My youngest daughter, a grand-champion chicken "showman" at county fairs, explained why: "Who can bear the thought of Henrietta spending her life in a tiny cage?" Despite its many flaws, it passed overwhelmingly. "I can't bear the thought of it," certainly isn't the best standard to apply to politics, but there's no doubt such sentiment can — and sometimes should — spur people to action.
California's massive prison system spends nearly $50,000 a year to house each inmate. Californians are accustomed to outrageous displays of fiscal profligacy and they manage to grin and bear it. What's really unbearable is the human tragedy unfolding at out-of-sight, out-of-mind places such as Pelican Bay and Corcoran state prisons.

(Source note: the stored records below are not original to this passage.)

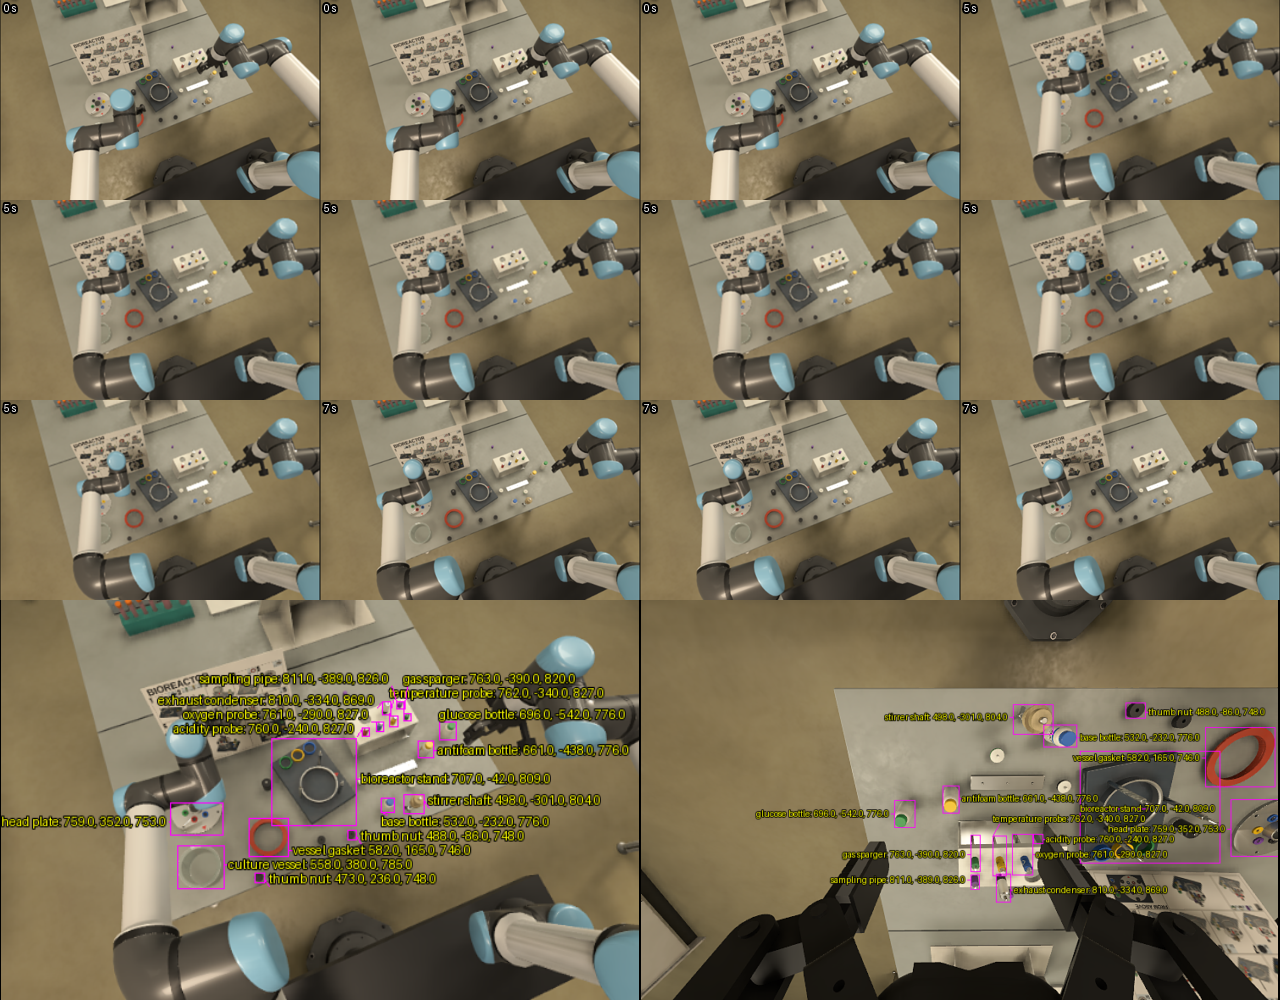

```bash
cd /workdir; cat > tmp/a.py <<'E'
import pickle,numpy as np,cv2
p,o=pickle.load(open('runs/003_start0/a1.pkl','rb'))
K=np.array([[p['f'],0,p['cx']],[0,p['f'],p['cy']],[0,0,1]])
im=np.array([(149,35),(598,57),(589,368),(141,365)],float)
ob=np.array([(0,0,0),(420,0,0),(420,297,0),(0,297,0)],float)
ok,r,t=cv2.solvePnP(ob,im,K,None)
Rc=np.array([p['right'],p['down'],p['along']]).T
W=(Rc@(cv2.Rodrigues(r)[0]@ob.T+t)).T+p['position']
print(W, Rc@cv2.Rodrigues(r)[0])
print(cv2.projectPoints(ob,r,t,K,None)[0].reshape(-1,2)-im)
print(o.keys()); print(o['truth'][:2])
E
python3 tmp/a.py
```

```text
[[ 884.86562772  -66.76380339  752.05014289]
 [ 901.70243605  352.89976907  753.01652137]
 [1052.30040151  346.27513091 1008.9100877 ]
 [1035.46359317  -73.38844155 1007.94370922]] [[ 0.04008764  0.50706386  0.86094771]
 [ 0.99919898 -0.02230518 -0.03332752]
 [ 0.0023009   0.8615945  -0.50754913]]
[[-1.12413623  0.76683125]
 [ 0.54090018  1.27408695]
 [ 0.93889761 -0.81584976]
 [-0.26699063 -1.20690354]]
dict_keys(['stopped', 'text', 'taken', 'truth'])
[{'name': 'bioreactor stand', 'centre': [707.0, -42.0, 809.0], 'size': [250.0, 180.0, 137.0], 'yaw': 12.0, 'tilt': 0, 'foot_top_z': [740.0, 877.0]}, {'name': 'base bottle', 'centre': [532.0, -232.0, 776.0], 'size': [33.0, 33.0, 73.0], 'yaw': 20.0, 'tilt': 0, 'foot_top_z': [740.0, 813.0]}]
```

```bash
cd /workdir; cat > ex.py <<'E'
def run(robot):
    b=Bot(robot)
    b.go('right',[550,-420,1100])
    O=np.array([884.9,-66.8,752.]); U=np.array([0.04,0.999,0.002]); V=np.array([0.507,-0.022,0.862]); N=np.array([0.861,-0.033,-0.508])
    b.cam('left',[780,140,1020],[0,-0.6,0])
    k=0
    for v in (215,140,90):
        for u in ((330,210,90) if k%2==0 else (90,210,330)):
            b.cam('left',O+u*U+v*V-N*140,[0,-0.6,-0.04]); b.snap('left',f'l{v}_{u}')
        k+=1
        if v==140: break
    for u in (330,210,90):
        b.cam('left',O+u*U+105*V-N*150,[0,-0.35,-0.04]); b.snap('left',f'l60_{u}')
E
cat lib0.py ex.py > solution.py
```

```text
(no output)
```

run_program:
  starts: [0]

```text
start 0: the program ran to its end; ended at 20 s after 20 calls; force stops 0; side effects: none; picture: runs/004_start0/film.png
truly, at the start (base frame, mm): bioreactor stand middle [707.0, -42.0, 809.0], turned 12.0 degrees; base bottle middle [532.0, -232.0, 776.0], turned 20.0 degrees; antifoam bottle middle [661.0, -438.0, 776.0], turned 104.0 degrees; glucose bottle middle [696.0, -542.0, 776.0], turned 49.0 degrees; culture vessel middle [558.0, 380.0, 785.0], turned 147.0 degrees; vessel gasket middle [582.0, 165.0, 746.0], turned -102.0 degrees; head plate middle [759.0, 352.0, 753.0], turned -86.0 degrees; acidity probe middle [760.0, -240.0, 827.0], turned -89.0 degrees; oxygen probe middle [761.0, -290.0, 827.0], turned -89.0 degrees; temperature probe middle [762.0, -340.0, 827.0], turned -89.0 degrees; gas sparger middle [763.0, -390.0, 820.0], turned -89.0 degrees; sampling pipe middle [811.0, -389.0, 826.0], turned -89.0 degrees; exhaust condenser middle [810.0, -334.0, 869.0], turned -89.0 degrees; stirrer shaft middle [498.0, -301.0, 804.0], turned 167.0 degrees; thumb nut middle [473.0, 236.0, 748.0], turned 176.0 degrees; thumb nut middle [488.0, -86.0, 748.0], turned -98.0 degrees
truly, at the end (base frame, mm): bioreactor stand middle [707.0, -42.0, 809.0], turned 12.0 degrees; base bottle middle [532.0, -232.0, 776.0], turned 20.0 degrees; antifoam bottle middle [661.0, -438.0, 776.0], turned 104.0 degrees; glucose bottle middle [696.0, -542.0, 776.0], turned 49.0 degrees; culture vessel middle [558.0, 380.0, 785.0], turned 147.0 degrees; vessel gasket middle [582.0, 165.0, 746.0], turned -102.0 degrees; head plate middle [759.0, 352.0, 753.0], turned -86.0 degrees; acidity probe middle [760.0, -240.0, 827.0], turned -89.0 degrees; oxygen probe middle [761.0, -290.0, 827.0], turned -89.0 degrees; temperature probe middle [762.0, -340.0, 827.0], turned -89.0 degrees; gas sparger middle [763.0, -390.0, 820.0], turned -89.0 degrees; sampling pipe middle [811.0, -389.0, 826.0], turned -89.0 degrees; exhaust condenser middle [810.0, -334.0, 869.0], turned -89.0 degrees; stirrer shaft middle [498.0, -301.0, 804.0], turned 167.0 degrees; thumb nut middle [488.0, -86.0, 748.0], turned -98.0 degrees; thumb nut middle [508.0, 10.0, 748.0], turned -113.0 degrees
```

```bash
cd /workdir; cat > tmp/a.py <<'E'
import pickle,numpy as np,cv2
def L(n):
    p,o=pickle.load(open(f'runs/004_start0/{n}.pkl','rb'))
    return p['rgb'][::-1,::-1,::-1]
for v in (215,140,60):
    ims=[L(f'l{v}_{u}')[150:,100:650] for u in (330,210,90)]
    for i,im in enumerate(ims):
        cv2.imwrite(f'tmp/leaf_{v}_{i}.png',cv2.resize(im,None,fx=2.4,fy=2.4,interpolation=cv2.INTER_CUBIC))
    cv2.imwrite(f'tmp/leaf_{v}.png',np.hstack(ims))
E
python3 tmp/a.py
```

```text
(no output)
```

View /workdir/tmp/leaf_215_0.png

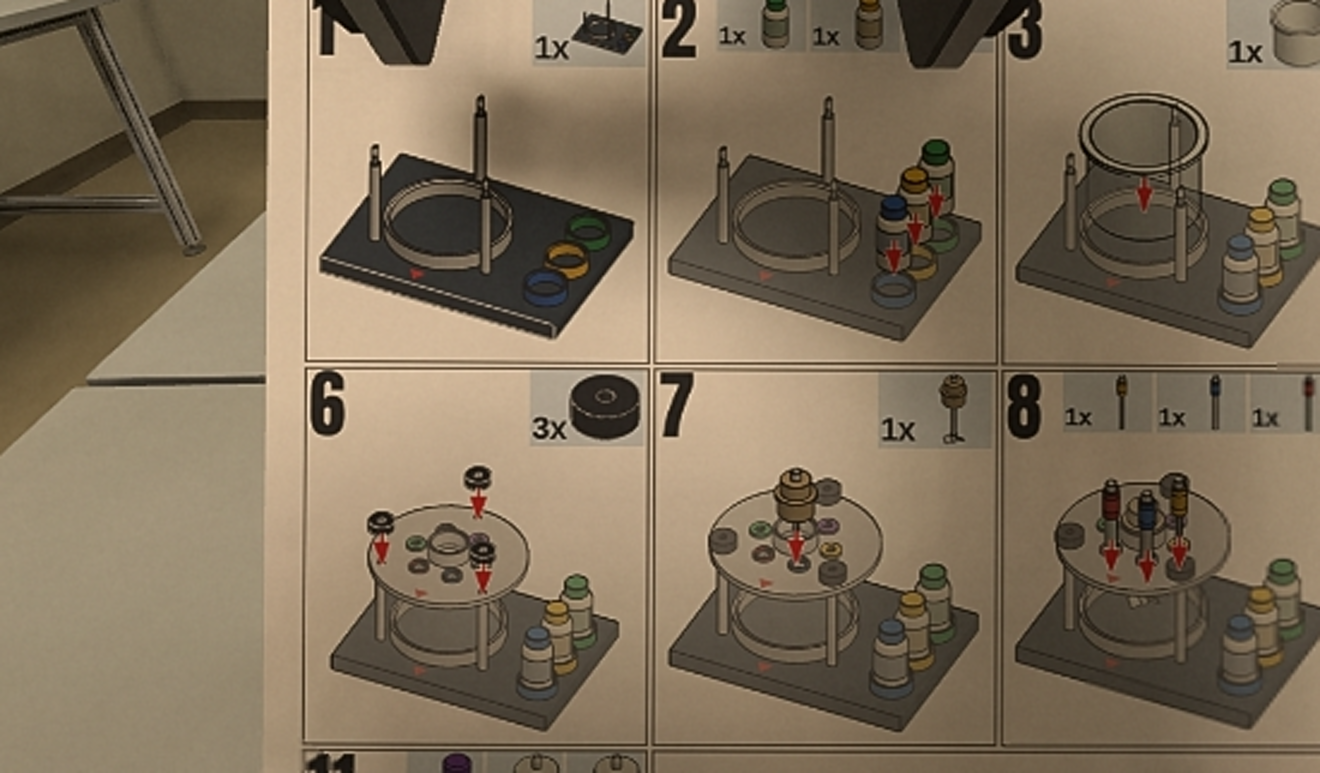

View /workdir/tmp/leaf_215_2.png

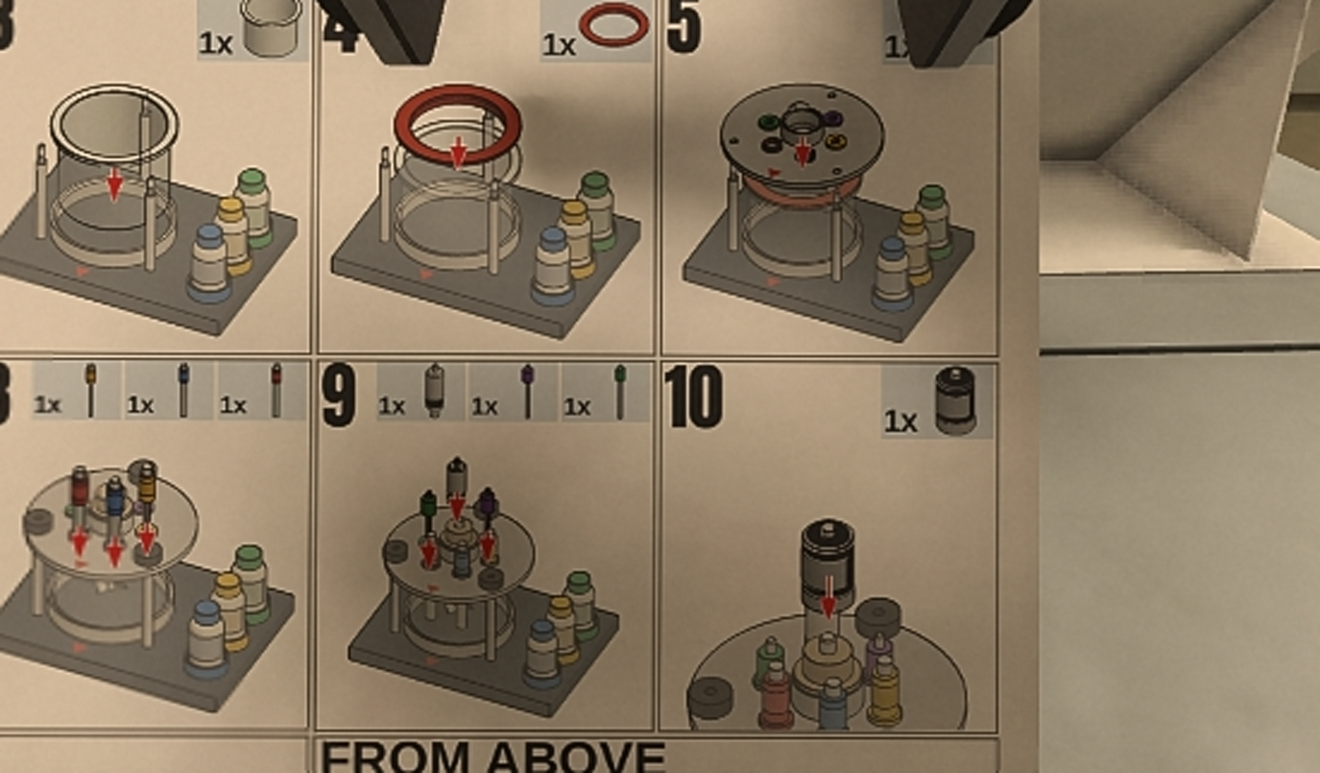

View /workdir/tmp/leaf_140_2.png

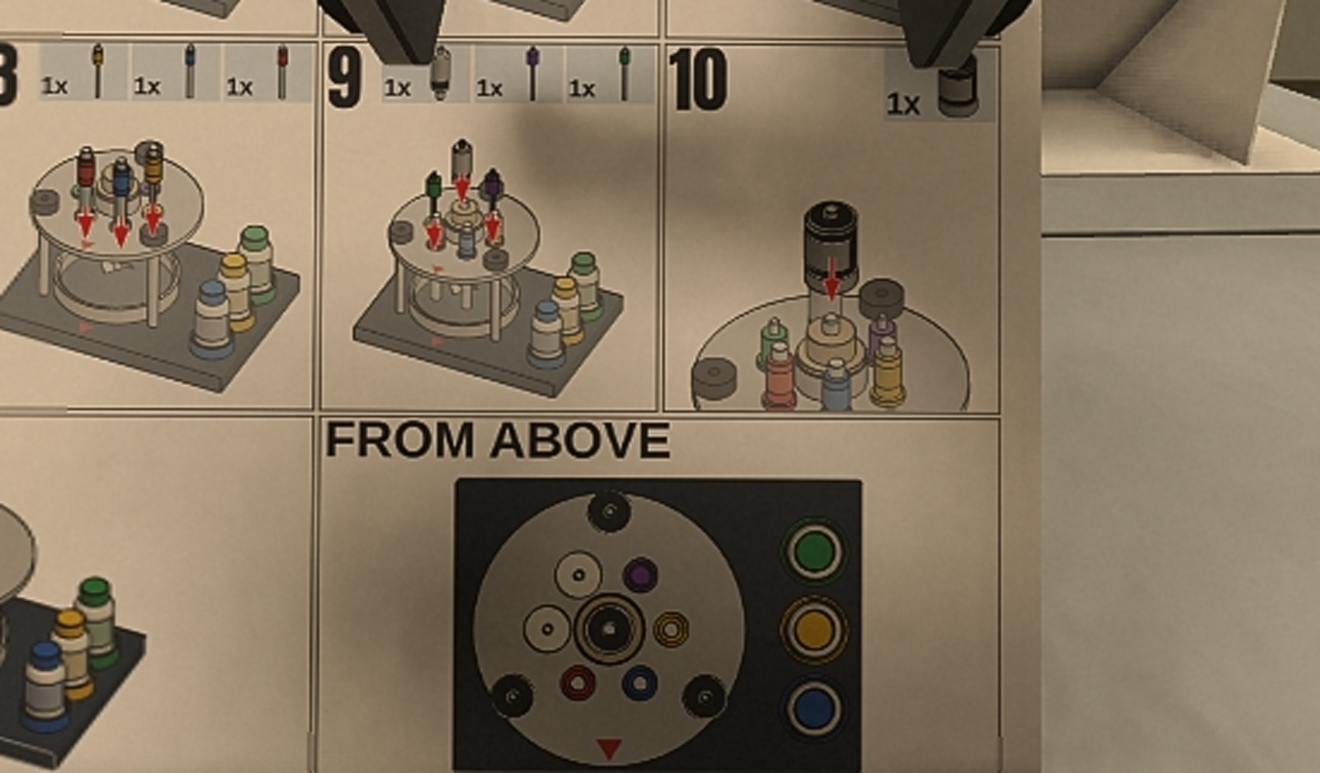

The latest news is a hunger strike. It started with about 30,000 prisoners across the state who, earlier this month, refused food to protest what they say are inhumane conditions. The state Department of Corrections and Rehabilitation pegged the dwindling number of hunger-strikers at 986 as of Tuesday, but the peaceful protest continues. It's not hard to understand why when one looks at the conditions prisoners endure.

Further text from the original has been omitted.